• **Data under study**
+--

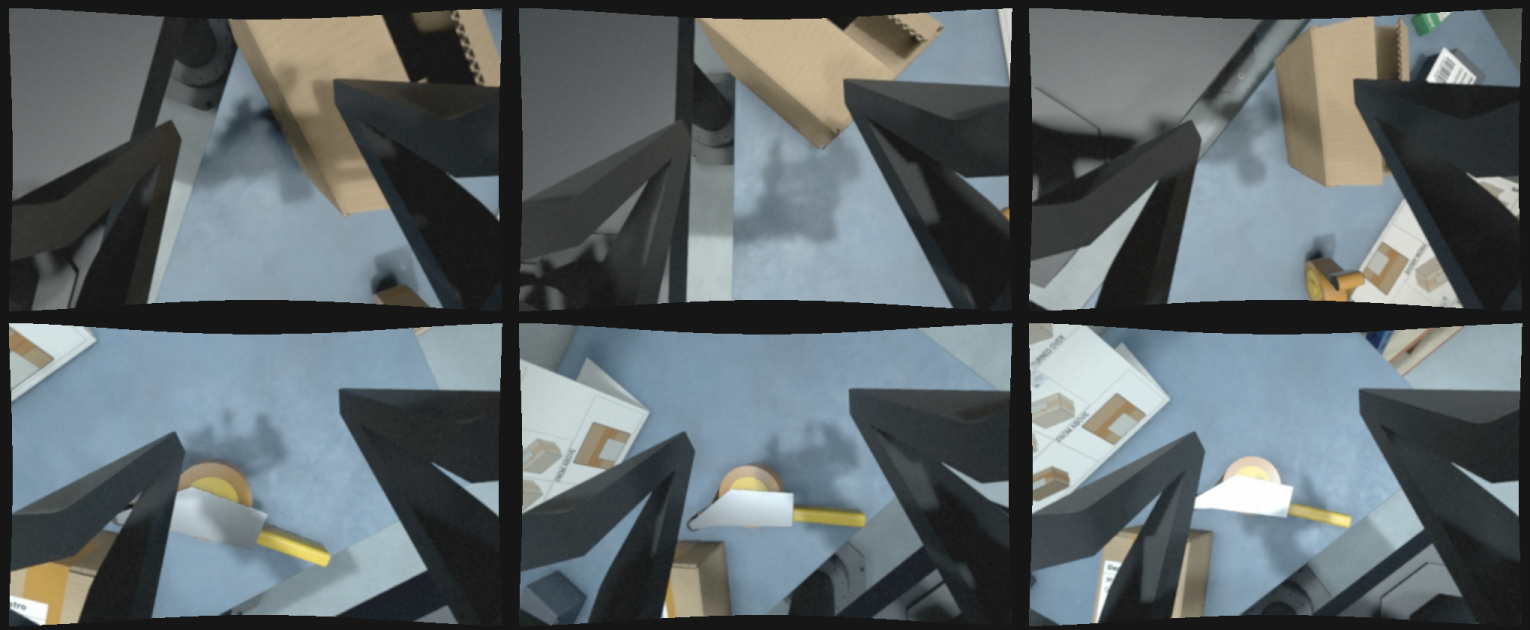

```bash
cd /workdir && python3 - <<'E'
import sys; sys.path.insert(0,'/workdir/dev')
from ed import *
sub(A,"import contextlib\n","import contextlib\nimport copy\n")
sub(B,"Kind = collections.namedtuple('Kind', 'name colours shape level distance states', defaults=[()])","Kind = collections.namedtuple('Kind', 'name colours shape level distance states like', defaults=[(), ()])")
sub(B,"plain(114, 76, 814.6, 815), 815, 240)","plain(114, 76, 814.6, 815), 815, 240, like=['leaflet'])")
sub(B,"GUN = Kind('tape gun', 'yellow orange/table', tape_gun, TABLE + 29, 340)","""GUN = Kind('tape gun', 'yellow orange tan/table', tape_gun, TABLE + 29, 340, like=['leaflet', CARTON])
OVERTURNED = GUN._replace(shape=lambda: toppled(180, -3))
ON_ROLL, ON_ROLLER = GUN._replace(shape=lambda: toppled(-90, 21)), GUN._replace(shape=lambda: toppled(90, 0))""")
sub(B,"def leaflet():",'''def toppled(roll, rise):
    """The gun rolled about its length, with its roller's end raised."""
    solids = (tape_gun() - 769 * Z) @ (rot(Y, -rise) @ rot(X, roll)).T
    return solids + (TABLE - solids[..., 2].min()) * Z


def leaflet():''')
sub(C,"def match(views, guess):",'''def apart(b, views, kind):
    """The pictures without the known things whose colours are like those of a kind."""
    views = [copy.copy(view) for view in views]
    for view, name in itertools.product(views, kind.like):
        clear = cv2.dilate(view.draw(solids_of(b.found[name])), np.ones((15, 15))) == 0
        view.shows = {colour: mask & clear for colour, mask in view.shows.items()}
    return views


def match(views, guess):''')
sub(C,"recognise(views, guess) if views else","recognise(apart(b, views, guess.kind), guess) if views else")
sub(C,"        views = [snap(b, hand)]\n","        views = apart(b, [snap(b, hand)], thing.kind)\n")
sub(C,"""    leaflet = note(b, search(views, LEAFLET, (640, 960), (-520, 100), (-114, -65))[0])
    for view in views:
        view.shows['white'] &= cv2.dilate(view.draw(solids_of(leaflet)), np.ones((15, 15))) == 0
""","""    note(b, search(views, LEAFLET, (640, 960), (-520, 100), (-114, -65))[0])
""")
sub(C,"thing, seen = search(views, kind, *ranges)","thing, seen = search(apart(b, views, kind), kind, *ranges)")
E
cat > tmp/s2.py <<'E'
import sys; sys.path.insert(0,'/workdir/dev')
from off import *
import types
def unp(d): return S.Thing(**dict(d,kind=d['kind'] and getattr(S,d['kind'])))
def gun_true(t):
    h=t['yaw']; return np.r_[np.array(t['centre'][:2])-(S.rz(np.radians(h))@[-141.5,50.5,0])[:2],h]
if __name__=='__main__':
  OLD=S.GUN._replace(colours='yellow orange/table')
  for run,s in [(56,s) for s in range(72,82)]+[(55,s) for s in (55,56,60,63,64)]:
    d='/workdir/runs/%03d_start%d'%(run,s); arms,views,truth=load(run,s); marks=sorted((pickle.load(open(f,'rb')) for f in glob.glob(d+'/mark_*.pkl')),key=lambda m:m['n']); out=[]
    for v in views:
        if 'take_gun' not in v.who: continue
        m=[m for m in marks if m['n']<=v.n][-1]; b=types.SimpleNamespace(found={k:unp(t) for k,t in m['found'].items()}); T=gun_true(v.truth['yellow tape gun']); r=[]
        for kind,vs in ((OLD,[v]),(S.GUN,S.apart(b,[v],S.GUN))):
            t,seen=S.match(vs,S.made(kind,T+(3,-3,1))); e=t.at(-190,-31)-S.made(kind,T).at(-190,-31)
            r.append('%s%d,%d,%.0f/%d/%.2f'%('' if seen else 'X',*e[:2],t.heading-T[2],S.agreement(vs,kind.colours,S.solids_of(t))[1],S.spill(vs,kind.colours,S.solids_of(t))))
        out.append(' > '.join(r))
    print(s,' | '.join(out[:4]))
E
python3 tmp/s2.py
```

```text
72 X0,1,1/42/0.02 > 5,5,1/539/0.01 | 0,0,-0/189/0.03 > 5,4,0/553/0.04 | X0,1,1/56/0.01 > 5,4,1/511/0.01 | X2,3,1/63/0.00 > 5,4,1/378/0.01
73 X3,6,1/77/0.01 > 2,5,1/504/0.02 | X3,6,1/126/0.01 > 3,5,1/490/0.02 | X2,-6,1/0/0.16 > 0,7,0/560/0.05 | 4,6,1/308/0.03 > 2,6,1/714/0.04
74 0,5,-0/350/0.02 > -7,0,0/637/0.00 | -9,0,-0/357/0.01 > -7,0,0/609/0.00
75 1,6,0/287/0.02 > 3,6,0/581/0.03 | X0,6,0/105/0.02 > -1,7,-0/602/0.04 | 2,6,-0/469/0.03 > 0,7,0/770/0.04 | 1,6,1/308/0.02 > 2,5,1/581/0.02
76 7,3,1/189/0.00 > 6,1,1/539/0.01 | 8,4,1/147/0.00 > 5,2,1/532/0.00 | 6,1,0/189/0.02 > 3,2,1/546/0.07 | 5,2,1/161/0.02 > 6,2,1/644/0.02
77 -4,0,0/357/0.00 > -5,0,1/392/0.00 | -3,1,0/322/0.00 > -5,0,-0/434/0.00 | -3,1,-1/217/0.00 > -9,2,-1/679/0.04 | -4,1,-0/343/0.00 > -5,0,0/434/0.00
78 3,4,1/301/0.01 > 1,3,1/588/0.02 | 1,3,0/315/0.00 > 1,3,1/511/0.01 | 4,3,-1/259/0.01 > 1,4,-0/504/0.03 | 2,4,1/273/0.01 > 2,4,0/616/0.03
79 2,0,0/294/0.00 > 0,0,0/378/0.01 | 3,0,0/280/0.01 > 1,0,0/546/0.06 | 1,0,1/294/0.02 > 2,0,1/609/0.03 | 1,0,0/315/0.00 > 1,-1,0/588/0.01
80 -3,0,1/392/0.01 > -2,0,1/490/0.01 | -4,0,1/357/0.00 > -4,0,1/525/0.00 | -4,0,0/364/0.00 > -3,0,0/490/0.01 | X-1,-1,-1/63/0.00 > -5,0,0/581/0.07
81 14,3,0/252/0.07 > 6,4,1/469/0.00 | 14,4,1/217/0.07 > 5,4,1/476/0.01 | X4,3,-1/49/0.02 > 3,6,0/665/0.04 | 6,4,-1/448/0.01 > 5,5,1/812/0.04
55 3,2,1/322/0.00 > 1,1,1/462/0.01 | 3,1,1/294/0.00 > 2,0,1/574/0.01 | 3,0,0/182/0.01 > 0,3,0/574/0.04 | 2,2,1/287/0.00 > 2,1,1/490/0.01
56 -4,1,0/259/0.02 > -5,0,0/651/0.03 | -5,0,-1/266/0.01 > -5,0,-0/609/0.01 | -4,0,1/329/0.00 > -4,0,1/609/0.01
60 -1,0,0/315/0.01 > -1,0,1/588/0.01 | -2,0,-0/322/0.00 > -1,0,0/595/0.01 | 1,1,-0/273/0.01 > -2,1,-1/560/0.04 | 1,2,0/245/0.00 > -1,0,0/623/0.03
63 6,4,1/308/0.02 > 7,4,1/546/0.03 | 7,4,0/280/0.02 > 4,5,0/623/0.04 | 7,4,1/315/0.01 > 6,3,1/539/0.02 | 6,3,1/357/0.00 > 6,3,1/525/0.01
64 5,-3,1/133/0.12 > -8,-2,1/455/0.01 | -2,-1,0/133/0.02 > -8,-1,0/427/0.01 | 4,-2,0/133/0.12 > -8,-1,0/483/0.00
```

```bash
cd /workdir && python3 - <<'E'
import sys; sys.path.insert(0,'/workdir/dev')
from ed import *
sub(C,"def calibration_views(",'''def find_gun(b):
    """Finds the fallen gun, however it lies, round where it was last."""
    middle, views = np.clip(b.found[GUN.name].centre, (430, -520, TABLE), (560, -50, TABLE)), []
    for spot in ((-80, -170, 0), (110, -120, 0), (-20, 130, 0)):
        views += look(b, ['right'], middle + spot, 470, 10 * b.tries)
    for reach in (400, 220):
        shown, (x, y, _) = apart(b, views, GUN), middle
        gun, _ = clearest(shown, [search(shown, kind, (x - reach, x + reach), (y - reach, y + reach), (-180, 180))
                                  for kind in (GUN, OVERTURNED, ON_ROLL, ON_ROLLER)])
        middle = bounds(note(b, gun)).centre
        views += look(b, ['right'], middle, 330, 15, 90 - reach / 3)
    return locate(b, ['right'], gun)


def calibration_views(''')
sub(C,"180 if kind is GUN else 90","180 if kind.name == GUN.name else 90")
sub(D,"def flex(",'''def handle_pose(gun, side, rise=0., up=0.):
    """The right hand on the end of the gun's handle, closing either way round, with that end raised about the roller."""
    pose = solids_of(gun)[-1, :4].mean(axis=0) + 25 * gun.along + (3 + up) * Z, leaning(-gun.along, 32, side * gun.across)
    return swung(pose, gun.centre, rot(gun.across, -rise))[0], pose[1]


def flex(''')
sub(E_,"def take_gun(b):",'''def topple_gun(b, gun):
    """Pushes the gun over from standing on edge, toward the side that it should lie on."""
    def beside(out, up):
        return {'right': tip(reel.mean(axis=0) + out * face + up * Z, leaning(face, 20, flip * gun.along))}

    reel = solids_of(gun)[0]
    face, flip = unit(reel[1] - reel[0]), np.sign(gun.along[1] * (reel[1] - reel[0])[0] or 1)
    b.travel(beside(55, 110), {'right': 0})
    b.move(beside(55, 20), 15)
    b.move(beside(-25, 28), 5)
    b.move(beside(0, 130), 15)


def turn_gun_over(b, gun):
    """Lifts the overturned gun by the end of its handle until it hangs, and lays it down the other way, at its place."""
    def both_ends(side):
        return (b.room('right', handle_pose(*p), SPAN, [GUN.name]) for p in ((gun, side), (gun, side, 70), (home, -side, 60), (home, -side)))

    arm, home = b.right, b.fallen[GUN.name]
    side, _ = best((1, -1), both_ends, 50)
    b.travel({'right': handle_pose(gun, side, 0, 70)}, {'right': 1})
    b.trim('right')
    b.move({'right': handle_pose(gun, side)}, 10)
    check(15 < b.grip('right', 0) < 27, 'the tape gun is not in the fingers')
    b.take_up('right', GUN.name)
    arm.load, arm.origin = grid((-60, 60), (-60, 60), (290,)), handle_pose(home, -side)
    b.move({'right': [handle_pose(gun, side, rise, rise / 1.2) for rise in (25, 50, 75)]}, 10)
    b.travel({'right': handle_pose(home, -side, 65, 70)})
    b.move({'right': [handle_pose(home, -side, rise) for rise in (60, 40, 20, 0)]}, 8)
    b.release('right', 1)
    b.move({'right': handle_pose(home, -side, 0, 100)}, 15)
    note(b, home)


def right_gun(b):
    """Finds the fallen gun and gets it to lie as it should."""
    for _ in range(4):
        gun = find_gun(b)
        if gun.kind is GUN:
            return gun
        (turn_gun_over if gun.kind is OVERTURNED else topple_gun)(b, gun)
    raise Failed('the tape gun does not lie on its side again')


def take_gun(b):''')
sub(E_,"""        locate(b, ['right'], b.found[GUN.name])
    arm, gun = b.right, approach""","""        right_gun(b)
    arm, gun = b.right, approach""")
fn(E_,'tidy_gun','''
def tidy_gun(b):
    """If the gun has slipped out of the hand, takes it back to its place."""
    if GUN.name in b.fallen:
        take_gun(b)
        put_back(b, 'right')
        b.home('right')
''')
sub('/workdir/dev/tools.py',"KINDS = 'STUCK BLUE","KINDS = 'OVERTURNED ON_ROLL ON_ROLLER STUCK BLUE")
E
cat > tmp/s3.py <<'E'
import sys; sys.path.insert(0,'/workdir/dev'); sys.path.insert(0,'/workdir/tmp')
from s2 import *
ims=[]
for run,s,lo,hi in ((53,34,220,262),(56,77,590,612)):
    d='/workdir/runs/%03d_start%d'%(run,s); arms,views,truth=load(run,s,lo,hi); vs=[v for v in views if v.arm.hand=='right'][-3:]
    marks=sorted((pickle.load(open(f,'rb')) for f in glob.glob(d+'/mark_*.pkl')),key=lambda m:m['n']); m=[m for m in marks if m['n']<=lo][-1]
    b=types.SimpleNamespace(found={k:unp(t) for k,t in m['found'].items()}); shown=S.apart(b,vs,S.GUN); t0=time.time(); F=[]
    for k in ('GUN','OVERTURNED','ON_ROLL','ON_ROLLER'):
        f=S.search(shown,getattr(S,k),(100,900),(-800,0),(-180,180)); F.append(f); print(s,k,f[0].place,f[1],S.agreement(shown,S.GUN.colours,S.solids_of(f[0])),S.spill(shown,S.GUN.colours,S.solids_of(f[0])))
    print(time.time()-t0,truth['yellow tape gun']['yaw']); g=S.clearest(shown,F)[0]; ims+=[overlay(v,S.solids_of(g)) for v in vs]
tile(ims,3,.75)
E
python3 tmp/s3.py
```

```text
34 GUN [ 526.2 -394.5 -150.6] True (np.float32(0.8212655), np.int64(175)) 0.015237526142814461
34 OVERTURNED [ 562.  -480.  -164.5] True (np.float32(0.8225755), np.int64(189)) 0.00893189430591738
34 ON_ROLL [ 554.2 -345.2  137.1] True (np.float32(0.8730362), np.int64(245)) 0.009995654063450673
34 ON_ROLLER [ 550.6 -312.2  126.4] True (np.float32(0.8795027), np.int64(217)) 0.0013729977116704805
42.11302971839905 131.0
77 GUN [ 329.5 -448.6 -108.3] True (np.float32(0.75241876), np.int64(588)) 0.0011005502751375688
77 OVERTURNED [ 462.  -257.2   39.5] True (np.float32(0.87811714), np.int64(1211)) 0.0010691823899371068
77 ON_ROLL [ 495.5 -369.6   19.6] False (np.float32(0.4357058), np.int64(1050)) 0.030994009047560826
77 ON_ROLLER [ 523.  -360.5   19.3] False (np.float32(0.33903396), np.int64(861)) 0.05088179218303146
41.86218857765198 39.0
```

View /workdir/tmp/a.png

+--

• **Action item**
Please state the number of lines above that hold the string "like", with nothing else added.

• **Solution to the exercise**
5